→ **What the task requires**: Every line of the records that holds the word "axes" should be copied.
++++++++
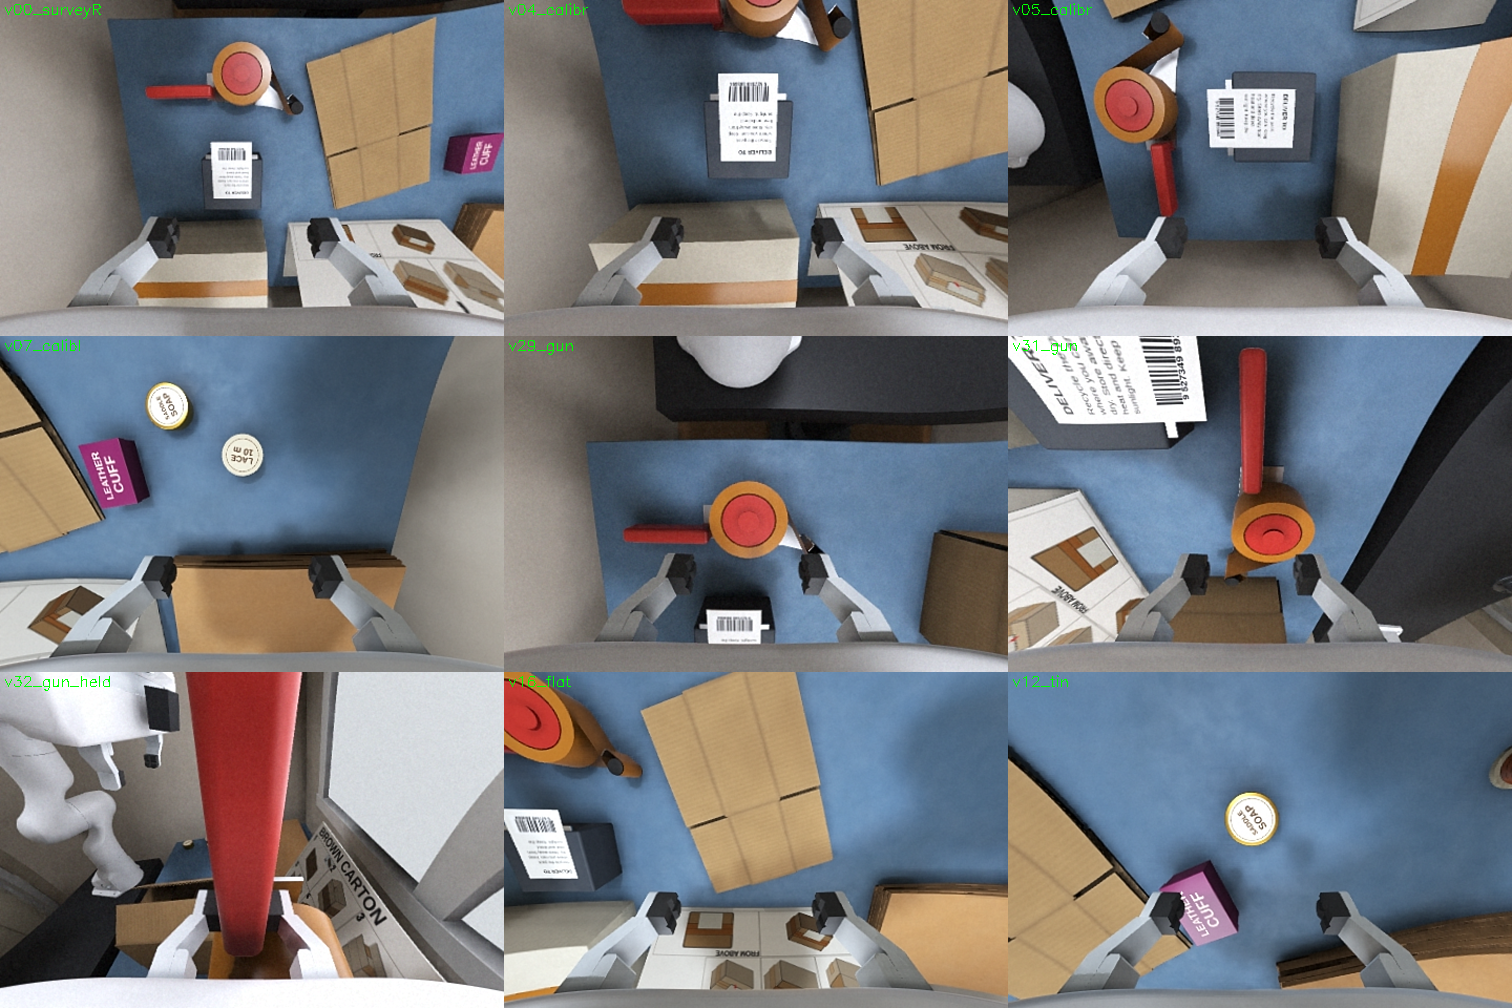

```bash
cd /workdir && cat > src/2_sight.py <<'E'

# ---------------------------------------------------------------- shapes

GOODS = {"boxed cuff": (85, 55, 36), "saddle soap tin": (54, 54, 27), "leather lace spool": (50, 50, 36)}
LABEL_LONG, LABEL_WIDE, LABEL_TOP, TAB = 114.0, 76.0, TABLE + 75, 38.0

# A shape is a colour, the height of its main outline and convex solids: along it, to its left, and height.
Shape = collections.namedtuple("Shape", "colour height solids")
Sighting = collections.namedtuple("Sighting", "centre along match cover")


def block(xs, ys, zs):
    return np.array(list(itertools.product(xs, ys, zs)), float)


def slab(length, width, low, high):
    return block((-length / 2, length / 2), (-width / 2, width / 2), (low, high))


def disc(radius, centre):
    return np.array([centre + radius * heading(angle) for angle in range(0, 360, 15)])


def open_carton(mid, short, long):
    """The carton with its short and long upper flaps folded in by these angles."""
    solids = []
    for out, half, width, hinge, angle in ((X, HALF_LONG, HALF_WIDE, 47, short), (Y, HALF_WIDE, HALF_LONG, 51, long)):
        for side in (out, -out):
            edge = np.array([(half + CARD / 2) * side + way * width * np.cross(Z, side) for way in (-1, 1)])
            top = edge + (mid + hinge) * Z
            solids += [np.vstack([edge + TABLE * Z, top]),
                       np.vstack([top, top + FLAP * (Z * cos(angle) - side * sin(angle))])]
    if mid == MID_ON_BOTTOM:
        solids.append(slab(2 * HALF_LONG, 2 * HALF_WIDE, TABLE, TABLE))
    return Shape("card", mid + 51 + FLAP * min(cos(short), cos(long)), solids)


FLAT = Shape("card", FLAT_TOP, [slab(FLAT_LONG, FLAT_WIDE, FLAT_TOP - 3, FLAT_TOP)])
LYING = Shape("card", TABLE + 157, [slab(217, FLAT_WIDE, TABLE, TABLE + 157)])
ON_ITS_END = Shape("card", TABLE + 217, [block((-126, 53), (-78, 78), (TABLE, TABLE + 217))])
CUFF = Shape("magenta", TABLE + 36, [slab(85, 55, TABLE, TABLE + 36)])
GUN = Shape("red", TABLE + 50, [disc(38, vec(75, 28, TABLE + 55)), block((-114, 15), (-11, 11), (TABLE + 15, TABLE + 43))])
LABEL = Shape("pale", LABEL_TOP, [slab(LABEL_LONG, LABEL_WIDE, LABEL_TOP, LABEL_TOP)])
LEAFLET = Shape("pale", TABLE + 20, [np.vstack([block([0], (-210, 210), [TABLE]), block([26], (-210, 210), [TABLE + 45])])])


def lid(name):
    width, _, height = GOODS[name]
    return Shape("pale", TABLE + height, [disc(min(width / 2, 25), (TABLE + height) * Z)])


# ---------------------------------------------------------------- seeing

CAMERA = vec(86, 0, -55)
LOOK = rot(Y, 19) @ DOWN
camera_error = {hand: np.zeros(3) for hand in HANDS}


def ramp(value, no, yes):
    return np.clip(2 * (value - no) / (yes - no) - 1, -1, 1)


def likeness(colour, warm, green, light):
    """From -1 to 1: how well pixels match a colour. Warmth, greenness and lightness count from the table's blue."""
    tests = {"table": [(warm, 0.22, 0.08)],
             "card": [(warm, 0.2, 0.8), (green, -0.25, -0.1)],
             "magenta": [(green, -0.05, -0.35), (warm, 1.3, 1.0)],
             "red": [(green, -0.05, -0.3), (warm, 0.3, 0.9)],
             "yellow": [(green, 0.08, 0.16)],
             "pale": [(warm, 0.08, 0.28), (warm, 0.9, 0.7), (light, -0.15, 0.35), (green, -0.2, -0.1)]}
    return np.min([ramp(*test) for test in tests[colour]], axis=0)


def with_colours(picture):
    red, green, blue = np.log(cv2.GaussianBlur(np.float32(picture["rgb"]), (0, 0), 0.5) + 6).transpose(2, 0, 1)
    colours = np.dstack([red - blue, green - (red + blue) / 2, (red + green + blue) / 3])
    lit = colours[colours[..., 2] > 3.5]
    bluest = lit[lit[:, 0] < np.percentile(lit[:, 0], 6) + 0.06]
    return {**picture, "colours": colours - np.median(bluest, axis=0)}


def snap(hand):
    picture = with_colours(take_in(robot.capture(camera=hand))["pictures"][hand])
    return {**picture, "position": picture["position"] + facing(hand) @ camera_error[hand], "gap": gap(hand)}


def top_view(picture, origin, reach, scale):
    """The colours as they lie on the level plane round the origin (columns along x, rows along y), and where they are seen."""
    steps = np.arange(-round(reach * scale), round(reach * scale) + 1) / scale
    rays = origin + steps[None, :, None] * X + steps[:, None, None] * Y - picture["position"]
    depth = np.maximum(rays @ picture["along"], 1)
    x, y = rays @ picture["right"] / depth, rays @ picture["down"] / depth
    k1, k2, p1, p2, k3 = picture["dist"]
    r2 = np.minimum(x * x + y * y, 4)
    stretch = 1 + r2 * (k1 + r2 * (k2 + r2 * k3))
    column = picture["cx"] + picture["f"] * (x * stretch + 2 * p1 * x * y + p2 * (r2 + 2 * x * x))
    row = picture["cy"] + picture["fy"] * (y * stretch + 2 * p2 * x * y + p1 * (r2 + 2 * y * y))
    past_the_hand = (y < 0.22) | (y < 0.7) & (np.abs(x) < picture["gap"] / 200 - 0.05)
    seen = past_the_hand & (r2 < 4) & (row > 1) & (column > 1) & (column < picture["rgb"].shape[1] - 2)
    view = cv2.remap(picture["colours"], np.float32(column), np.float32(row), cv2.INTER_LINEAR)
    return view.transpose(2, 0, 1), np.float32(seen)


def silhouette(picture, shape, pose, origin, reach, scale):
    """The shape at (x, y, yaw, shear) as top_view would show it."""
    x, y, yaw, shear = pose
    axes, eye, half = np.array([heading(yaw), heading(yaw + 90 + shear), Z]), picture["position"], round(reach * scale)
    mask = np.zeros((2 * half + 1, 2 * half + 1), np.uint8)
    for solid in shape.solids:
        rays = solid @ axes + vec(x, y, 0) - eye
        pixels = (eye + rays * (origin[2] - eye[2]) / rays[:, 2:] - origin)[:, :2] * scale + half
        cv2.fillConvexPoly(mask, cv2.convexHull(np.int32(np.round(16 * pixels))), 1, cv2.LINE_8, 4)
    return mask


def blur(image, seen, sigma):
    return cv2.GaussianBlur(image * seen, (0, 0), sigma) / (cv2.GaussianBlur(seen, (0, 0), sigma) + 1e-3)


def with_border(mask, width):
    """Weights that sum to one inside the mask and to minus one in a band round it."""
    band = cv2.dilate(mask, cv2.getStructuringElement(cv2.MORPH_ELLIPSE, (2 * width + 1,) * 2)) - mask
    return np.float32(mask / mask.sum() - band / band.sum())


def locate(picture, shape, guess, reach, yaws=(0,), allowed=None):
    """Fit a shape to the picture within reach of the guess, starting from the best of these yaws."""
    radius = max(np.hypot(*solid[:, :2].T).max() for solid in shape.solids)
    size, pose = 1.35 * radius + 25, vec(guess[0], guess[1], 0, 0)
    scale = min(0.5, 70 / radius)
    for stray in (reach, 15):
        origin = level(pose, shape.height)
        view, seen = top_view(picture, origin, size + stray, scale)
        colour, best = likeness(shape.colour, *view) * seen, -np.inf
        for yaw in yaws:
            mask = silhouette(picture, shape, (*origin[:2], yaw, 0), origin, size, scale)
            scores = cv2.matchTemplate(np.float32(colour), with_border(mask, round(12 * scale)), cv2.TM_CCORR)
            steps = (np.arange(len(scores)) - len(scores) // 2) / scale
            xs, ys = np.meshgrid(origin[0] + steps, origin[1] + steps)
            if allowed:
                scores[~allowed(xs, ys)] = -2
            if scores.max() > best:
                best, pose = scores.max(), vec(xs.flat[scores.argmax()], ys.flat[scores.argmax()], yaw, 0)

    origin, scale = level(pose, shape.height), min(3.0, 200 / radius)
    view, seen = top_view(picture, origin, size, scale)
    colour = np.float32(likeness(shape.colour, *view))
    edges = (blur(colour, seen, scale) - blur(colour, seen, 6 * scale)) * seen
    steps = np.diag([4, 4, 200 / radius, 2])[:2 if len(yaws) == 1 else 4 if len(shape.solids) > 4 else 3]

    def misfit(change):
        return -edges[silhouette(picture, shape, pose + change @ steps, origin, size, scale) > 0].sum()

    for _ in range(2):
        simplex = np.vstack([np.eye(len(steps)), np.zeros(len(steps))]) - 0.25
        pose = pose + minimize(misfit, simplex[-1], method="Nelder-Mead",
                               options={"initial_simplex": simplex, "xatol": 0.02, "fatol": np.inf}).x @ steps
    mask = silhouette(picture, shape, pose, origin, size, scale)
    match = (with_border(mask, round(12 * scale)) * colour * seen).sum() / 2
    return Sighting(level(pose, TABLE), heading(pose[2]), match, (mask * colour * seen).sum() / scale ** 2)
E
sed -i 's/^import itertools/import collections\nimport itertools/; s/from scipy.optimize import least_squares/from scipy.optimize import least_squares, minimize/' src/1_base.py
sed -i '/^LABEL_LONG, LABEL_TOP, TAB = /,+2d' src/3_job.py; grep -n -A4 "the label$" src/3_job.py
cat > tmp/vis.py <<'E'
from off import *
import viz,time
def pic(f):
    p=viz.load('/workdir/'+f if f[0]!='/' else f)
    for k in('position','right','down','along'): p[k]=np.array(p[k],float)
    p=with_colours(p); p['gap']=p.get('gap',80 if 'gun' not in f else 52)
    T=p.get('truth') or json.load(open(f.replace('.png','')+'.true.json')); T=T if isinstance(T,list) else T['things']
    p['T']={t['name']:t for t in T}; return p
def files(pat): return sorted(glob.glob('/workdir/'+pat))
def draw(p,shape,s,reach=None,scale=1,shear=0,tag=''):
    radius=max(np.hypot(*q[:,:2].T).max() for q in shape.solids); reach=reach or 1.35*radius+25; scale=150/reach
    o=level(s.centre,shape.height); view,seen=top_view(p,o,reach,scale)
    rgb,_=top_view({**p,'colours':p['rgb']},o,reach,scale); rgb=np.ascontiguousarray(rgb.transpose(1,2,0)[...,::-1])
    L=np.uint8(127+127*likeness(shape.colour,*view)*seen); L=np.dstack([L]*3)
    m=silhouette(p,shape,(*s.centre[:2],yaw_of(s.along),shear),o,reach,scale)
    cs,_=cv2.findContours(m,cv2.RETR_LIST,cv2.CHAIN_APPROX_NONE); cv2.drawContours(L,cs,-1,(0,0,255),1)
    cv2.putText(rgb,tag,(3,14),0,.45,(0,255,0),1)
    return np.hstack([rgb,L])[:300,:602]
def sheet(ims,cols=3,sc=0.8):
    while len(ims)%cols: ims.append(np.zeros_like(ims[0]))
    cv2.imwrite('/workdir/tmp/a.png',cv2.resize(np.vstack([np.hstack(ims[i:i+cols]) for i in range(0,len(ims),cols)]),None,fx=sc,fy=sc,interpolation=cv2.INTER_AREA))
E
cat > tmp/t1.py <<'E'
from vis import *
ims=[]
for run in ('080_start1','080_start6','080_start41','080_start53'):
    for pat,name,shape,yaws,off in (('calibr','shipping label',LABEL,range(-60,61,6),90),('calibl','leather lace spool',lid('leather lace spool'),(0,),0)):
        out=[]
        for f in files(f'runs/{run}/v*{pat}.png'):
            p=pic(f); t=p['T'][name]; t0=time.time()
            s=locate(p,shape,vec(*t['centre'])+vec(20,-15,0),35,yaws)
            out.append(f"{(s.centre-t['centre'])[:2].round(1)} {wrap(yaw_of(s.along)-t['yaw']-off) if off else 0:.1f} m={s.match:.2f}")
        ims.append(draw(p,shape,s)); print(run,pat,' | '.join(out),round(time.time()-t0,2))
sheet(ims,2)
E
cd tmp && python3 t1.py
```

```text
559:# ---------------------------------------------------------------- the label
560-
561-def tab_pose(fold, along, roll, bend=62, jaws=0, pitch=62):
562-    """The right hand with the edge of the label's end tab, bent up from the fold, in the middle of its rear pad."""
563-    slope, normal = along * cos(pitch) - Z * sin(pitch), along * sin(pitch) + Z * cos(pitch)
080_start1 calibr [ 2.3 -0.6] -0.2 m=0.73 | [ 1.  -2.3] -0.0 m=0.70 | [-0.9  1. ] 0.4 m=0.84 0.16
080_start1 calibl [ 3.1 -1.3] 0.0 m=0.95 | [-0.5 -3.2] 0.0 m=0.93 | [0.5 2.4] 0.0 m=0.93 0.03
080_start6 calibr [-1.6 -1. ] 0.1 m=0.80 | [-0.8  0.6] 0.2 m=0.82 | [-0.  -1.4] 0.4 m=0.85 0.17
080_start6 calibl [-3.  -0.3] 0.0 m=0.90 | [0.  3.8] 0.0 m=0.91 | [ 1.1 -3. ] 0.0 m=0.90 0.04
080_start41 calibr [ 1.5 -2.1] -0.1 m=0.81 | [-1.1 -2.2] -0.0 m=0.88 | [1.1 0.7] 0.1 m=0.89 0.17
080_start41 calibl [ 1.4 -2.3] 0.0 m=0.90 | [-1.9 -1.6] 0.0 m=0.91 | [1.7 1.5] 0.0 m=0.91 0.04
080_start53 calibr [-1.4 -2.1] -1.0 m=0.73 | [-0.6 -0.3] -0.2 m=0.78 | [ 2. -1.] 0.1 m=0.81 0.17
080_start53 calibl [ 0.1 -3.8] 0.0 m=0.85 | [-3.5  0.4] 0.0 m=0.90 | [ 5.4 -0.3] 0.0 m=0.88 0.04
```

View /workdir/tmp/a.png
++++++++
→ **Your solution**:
    axes, eye, half = np.array([heading(yaw), heading(yaw + 90 + shear), Z]), picture["position"], round(reach * scale)
        rays = solid @ axes + vec(x, y, 0) - eye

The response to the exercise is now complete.